“当天晚上我救的另一个病人,康复了。”霍奕道,“做我们这行的,看尽了无数的死亡,活下来的反而是少数。但就那么几个人,就可以解释我们人生全部的意义。”
陆微别一听眼泪流得更凶了,“我见得都是肿瘤病人,没一个过得好的……”
死的死,残的残,遭罪的遭罪,煎熬的煎熬。
霍奕看了看她,“苏绘的手术做完了。

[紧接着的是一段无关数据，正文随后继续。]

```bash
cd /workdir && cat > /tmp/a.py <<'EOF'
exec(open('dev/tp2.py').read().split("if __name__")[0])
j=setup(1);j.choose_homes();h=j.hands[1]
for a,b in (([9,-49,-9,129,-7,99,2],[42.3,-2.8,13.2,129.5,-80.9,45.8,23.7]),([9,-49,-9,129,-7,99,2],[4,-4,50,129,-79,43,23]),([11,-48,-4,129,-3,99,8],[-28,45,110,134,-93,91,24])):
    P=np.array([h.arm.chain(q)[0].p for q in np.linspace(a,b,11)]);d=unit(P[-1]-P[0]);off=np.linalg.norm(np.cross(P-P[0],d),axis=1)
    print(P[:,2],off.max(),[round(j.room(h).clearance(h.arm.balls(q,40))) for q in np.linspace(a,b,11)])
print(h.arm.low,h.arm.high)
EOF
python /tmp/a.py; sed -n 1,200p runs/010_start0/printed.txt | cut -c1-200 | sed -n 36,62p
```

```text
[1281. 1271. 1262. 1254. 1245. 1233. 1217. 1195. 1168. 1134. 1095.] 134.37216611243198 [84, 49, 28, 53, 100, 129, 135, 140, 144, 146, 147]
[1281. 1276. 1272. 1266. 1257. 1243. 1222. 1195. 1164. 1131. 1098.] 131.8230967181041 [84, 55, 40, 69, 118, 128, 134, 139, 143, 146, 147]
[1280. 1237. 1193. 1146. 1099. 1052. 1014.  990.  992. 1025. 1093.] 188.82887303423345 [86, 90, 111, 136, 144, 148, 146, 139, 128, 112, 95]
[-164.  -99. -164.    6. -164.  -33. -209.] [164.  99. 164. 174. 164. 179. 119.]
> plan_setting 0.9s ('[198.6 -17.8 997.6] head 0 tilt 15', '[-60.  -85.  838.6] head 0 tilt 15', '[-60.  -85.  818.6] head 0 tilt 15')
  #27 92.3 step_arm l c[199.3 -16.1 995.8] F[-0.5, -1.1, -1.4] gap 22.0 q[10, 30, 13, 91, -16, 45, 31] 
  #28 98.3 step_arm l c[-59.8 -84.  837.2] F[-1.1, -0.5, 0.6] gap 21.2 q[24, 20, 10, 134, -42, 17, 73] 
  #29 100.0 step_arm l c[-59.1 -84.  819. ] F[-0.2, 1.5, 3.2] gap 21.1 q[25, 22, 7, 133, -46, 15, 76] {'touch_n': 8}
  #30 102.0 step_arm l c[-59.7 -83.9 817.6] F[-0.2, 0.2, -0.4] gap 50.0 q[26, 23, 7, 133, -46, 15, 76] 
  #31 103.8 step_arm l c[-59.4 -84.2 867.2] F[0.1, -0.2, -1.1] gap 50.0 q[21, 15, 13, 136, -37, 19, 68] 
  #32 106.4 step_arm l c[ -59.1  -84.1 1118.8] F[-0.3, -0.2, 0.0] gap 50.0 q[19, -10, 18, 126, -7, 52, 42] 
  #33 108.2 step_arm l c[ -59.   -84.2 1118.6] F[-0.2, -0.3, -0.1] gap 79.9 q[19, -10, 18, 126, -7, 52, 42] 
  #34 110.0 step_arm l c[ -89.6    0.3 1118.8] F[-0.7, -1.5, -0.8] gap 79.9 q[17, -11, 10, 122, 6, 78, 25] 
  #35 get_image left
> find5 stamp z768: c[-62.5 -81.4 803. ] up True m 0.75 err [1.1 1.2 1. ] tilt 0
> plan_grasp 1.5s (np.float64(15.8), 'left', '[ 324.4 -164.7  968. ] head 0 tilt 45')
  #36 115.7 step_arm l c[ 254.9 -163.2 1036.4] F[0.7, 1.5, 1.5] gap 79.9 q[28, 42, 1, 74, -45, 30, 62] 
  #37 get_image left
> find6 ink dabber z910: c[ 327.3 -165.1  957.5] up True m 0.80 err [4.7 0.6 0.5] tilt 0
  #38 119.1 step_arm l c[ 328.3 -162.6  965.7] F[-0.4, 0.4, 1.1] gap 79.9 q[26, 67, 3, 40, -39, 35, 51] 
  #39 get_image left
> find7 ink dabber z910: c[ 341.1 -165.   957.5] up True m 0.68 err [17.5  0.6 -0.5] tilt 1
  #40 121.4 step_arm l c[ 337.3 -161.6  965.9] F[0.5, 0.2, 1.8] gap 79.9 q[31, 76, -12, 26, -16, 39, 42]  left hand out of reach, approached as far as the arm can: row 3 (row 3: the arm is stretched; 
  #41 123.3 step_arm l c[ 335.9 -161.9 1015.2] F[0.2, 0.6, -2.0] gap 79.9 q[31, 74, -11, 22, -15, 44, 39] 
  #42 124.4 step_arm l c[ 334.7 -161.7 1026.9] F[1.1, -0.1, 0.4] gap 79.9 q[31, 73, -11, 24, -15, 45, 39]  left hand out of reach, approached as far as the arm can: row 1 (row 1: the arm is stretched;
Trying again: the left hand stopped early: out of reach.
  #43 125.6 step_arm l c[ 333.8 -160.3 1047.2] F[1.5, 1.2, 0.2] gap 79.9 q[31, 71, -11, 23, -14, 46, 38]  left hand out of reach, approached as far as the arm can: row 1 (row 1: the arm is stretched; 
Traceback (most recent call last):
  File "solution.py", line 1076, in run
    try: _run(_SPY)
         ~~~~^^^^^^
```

我们同事把她的一个脚趾移植到了手上。她以后,基本可以获得全部的手部功能。”
陆微别憋着眼泪看着他。
“这算不算过得好?她得到了她全部想要的。”霍奕柔声道。
陆微别眼泪掉得更凶了。
隔着眼泪,她对霍奕点了点头。
霍奕微微翘了翘嘴角,“你要相信,你做的一切,我们做的一切,都不是没有意义的。但是你也要明白,我们是和老天爷抢人的人,抢不过他,那是理所当然的。别一天到晚给自己太大压力。要是你还难过,就再哭五分钟,见到绵绵之前,你怎么哭都行。一天到晚生离死别的,想哭不丢人。”
陆微别包着眼泪看着朦朦胧胧的霍奕。
哭也可以吗?
她性格敏感,比别人爱哭很多。她当然会忍,也当然会有忍不住的时候。
但无论何时,她都讨厌自己的敏感。
她讨厌自己的眼泪,也讨厌无法控制自己眼泪的自己。
因为有这个超能力,她不遗余力地去帮别人想办法,因为有这个超能力,她不遗余力地控制自己的情感和脆弱。忍不住的时候,她当然也会哭,但她学会了无数掩藏自己哭泣的方法,甚至为可以安静掉泪而自豪。
她从来都是令人自豪的,令人放心的。
那个超能力,好像只是她的枷锁而已。它是她周围所有人的馈赠。
没人不喜欢令人放心的孩子,没有人不喜欢雪中送炭的人,没有人不喜欢不给自己添麻烦的人。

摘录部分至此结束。